Claims circulating online that Australia plans to scrap its longstanding 50% capital gains tax discount for cryptocurrency investors and replace it with an inflation-based system are not supported by reality.
The Australian Tax Office continues to apply the 50% CGT discount to individuals who hold crypto assets for more than 12 months before selling. That policy has not changed, no official announcement has signaled its removal, and the supposed replacement framework does not appear to exist in any credible form.
What the current rules actually say
If you buy Bitcoin, Ethereum, or any other digital asset and sell it within 12 months, your profit is taxed at your full marginal income tax rate. Those rates range from 0% to 45%, depending on your total taxable income.
Hold that same asset for longer than 12 months, though, and you qualify for the 50% CGT discount. Only half of your capital gain gets added to your taxable income. For someone in the top tax bracket, that effectively caps the tax rate on long-term crypto gains at roughly 22.5%.
There is also a carve-out for personal use. Crypto purchased and used for personal transactions may be exempt from CGT entirely if the original cost was under $10,000. The ATO classifies these as personal use assets, and the exemption applies as long as the crypto was not held as an investment or for business purposes.

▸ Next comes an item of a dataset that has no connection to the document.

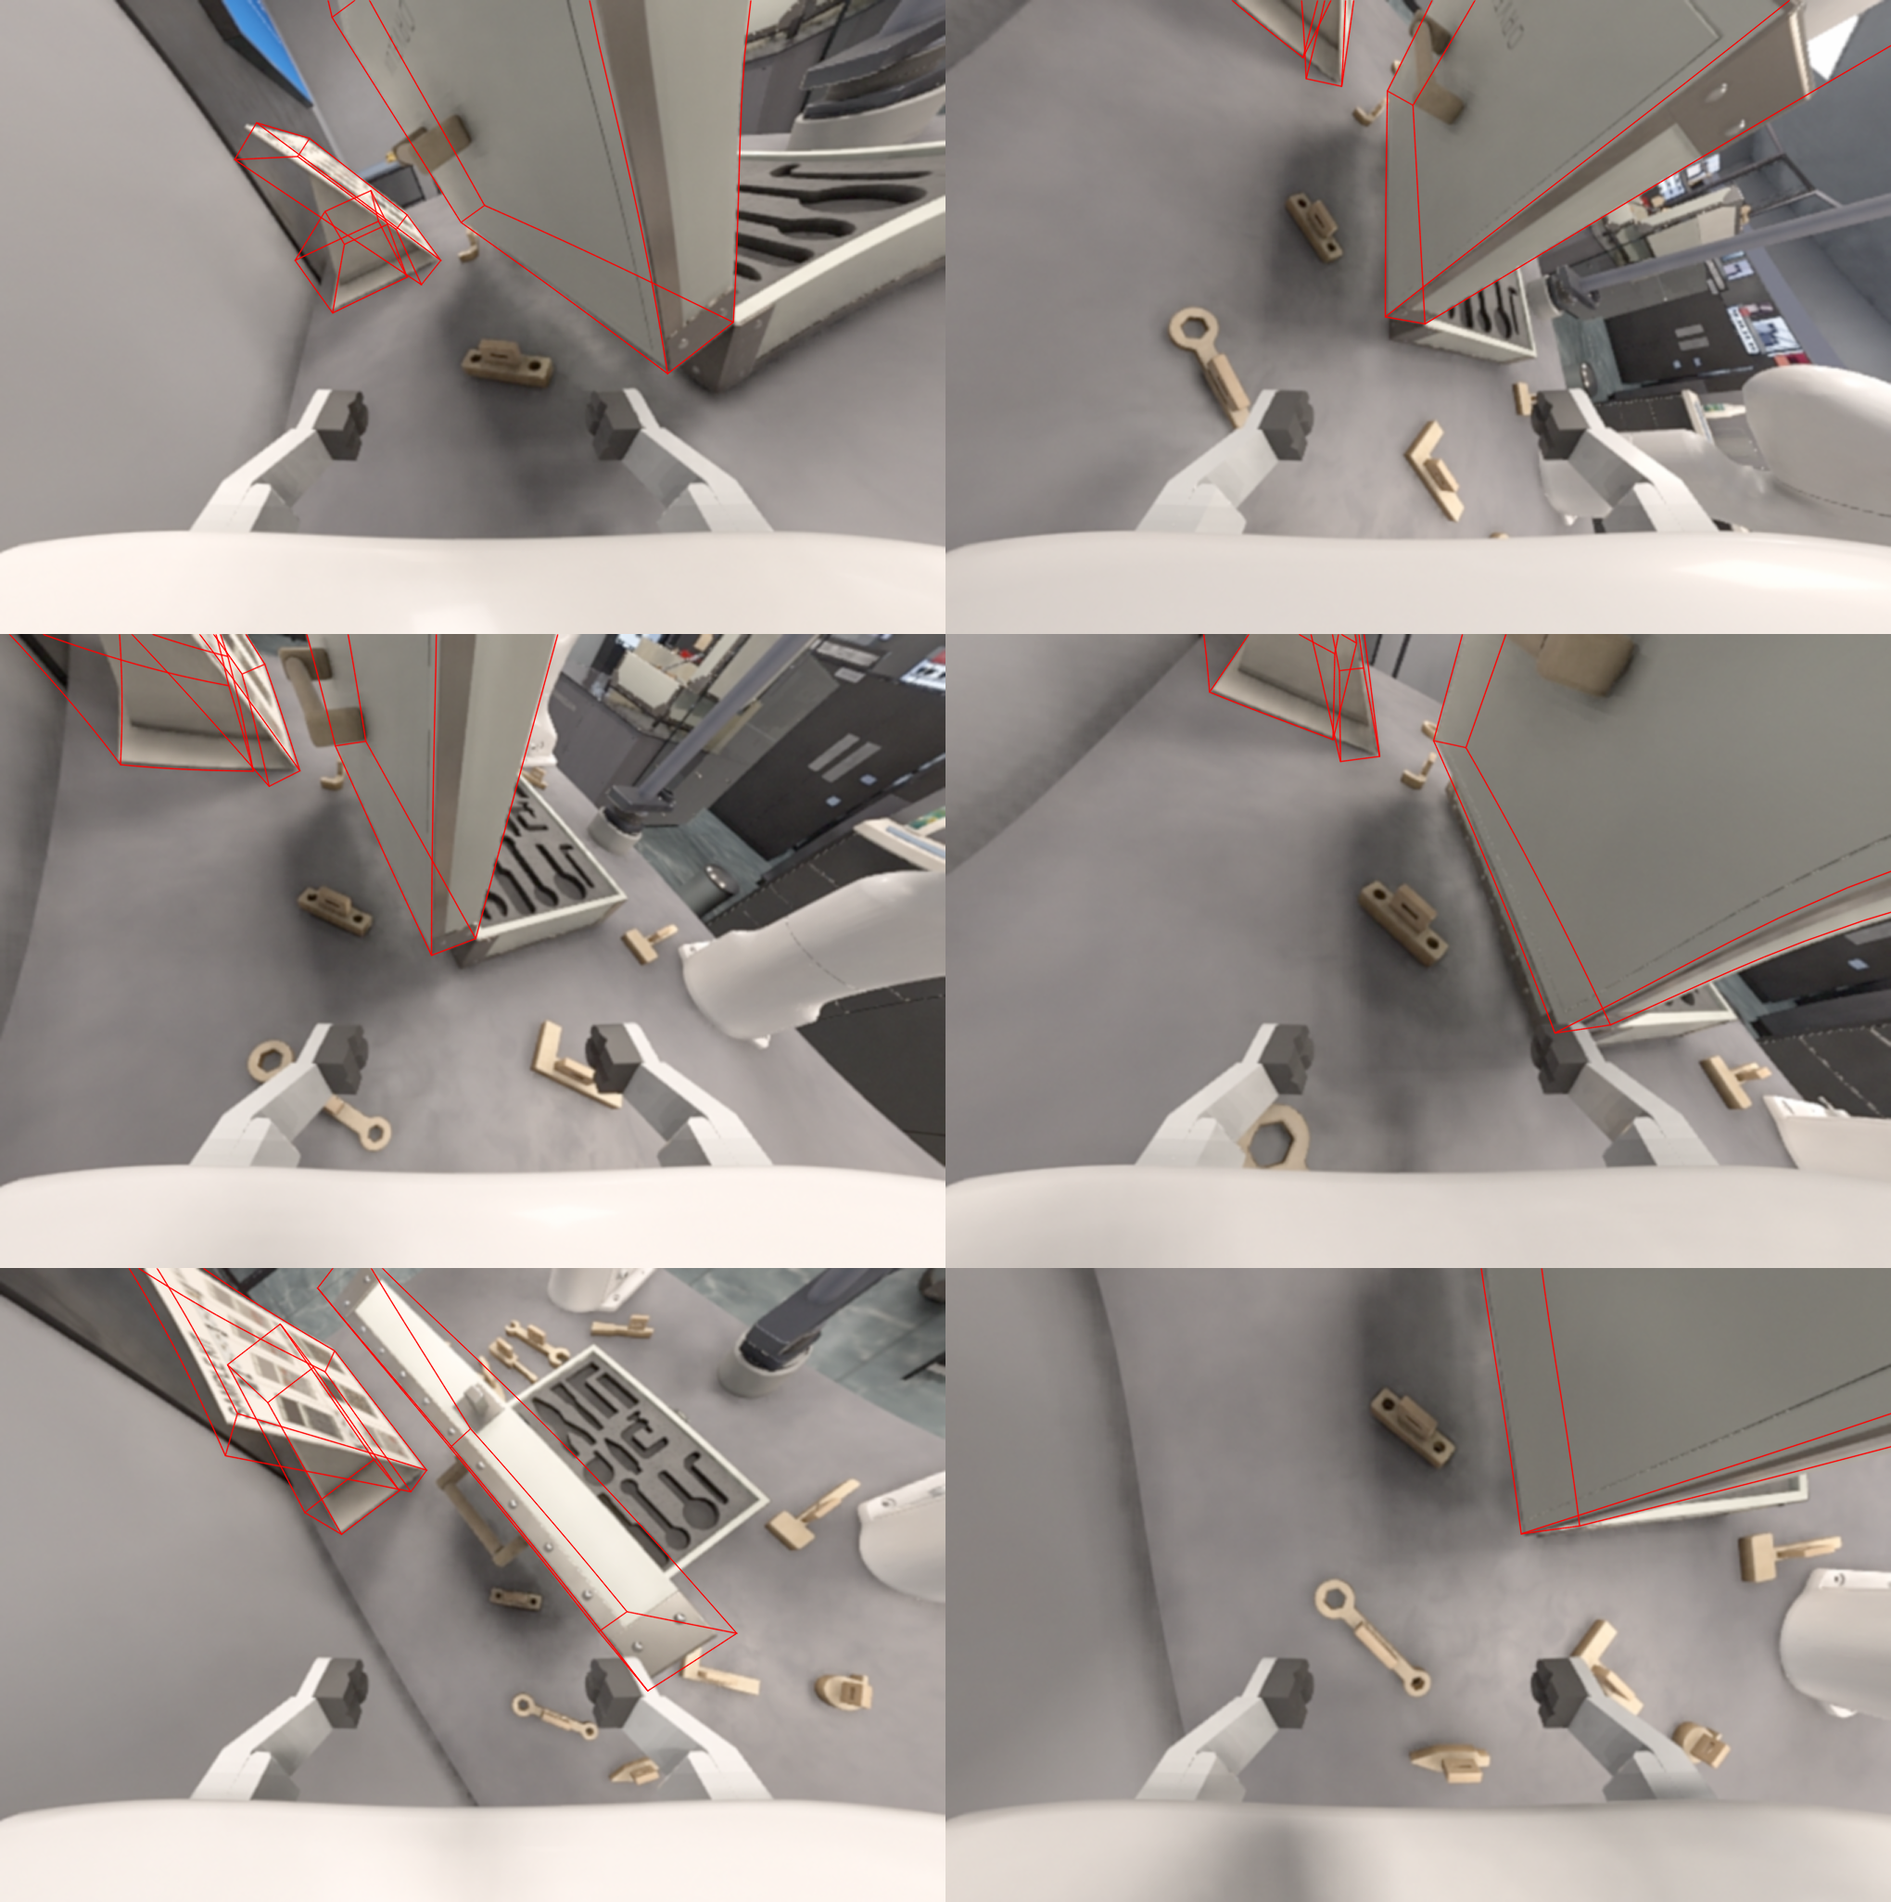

Where the confusion likely started
Inflation indexation was actually how Australia handled capital gains before 1999. Under the old system, the cost base of an asset was adjusted for inflation using the Consumer Price Index, and you only paid tax on the “real” gain after accounting for rising prices. The Howard government replaced that approach with the current 50% discount model in 1999.
No recent legislation, budget announcement, or ATO guidance has proposed eliminating the 50% discount for crypto or any other asset class. The ATO has been updating its guidance on digital assets, particularly around decentralized finance and crypto lending, but those updates have reinforced the existing framework rather than dismantled it.
What Australian crypto investors should actually know
Every disposal of a crypto asset, whether selling for Australian dollars, swapping one token for another, or using crypto to purchase goods, is a taxable event. Gains and losses must be reported in annual tax returns.
The ATO has data-matching programs with Australian crypto exchanges and has previously sent warning letters to taxpayers it suspects of underreporting. Tools like CoinLedger and similar portfolio trackers are commonly recommended for keeping accurate records, especially for active traders who might have hundreds of taxable events in a single financial year.
For investors holding assets long-term, the 50% CGT discount remains the single most valuable tax benefit available. Selling a position at 11 months and 29 days versus 12 months and 1 day can literally double your tax bill on the same gain.